Suivant qu'il sera nécessaire de préserver la confidentialité de l'existence ou des termes de l'accord, celui-ci fera l'objet ou non d'une homologation par le président du tribunal.

Il est aussi possible de le « transformer » en plan de sauvegarde en le présentant au tribunal après avoir demandé l'ouverture de cette procédure, notamment en vue de contraindre certains créanciers récalcitrants.

Que se passe-t-il en cas d'échec de la procédure ?

Lorsque le mandataire ad hoc ne parvient pas à négocier avec la banque ou les créanciers, le mandat ad hoc peut être « converti » en procédure de conciliation ou de sauvegarde si l'entreprise n'est pas en état de cessation des paiements, ou en procédure de redressement ou de liquidation judiciaire dans le cas contraire.

Il appartient d'ailleurs au dirigeant de l'entreprise qui se trouve en état de cessation des paiements à tout moment au cours du mandat ad hoc de procéder à une déclaration de cessation des paiements dans les 45 jours de la survenance de celle-ci.

Combien coûte la désignation d'un mandataire ad hoc ?

C'est le Président du tribunal qui fixe la rémunération du mandataire ad hoc, en accord avec le dirigeant. Cette dernière est à la charge de l'entreprise.

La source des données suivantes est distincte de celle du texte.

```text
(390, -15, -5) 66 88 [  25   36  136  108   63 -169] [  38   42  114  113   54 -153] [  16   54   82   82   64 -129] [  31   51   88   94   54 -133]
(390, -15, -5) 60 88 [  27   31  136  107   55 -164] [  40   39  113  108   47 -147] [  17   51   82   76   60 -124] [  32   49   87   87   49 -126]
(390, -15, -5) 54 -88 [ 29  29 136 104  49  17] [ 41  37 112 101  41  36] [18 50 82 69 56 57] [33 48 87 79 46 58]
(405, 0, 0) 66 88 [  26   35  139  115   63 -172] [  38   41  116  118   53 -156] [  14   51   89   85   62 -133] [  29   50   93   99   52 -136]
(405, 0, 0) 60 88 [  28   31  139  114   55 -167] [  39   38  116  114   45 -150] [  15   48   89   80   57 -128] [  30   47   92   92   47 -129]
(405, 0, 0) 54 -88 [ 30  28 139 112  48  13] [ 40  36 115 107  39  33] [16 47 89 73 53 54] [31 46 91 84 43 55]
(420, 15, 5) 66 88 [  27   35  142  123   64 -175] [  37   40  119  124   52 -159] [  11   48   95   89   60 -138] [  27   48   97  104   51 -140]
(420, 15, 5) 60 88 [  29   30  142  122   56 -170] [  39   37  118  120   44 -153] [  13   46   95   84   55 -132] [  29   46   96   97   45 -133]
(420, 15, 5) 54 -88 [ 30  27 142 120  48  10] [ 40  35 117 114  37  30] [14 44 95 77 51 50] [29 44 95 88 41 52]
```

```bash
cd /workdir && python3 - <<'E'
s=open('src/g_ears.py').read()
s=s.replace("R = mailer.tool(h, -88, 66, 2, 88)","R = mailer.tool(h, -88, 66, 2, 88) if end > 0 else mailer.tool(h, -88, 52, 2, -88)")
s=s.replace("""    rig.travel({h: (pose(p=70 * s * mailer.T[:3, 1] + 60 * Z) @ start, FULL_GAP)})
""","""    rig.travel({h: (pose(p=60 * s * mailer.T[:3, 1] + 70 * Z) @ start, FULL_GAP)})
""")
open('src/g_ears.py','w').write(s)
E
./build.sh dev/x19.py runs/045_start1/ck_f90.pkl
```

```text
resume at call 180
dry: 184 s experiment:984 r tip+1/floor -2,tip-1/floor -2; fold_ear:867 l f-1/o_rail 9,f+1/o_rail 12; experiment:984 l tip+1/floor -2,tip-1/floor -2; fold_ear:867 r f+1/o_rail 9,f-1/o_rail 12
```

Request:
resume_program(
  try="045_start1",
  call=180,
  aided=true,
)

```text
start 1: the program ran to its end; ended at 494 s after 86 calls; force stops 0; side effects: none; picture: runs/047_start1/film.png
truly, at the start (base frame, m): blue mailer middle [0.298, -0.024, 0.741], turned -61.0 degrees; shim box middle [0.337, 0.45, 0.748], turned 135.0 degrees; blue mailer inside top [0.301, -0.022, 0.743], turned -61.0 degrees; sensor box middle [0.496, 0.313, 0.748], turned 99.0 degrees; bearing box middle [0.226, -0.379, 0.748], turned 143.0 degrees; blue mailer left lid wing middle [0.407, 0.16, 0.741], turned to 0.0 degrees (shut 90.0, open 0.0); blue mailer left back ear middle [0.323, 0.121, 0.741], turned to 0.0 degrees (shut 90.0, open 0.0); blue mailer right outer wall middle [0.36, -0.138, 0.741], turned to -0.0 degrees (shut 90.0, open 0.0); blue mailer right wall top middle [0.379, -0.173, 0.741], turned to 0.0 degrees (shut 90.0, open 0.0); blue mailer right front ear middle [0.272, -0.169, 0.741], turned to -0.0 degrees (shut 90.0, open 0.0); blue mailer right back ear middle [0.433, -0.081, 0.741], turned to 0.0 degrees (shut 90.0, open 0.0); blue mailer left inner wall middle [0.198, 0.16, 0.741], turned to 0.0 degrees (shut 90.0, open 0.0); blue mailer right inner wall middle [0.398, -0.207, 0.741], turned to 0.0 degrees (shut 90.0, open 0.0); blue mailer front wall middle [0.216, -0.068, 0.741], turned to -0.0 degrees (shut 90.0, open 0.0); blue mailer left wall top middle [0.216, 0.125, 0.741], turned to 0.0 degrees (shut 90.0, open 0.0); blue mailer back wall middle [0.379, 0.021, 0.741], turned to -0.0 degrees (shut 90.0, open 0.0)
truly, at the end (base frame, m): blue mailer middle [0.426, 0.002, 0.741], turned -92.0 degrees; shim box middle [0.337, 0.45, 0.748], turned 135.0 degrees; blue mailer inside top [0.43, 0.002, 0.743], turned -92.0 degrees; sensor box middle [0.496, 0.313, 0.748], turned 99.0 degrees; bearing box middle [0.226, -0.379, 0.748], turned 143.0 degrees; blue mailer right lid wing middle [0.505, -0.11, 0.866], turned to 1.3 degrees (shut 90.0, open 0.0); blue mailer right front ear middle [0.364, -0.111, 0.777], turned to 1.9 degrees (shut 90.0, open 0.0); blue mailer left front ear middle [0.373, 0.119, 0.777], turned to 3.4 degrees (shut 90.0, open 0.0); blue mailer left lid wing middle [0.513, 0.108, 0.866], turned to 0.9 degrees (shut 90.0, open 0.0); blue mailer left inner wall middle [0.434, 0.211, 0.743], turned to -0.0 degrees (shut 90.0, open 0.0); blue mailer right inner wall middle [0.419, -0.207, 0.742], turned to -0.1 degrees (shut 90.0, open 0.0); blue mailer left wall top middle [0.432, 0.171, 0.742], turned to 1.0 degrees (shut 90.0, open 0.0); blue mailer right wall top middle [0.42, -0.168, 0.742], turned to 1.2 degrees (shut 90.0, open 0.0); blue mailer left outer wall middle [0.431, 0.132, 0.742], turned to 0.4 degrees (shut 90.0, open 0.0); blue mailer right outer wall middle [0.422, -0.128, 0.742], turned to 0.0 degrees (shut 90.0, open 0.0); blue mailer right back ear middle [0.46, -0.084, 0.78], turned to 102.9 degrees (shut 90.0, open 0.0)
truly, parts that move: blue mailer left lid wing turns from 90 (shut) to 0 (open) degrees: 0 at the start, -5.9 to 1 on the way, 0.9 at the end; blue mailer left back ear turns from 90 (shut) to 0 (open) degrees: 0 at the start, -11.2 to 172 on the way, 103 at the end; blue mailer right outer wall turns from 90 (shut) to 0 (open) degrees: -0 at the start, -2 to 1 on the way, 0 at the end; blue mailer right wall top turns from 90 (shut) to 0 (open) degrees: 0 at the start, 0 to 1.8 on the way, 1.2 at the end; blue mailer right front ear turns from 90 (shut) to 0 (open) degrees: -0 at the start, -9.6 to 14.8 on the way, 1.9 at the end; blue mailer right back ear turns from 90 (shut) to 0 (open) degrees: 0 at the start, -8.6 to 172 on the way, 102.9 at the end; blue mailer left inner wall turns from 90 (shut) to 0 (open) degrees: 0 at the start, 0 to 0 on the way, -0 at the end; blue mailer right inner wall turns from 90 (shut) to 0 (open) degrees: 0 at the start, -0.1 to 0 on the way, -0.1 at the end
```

Généralement, la convention d'honoraires comprend une rémunération au temps passé, d'une part, et des honoraires de résultats, d'autre part.

À Paris, le taux horaire moyen pratiqué est de 350 euros hors taxe et les honoraires de résultats sont calculés en appliquant un pourcentage au montant du passif retraité et/ou au montant récolté grâce à l'assistance du professionnel.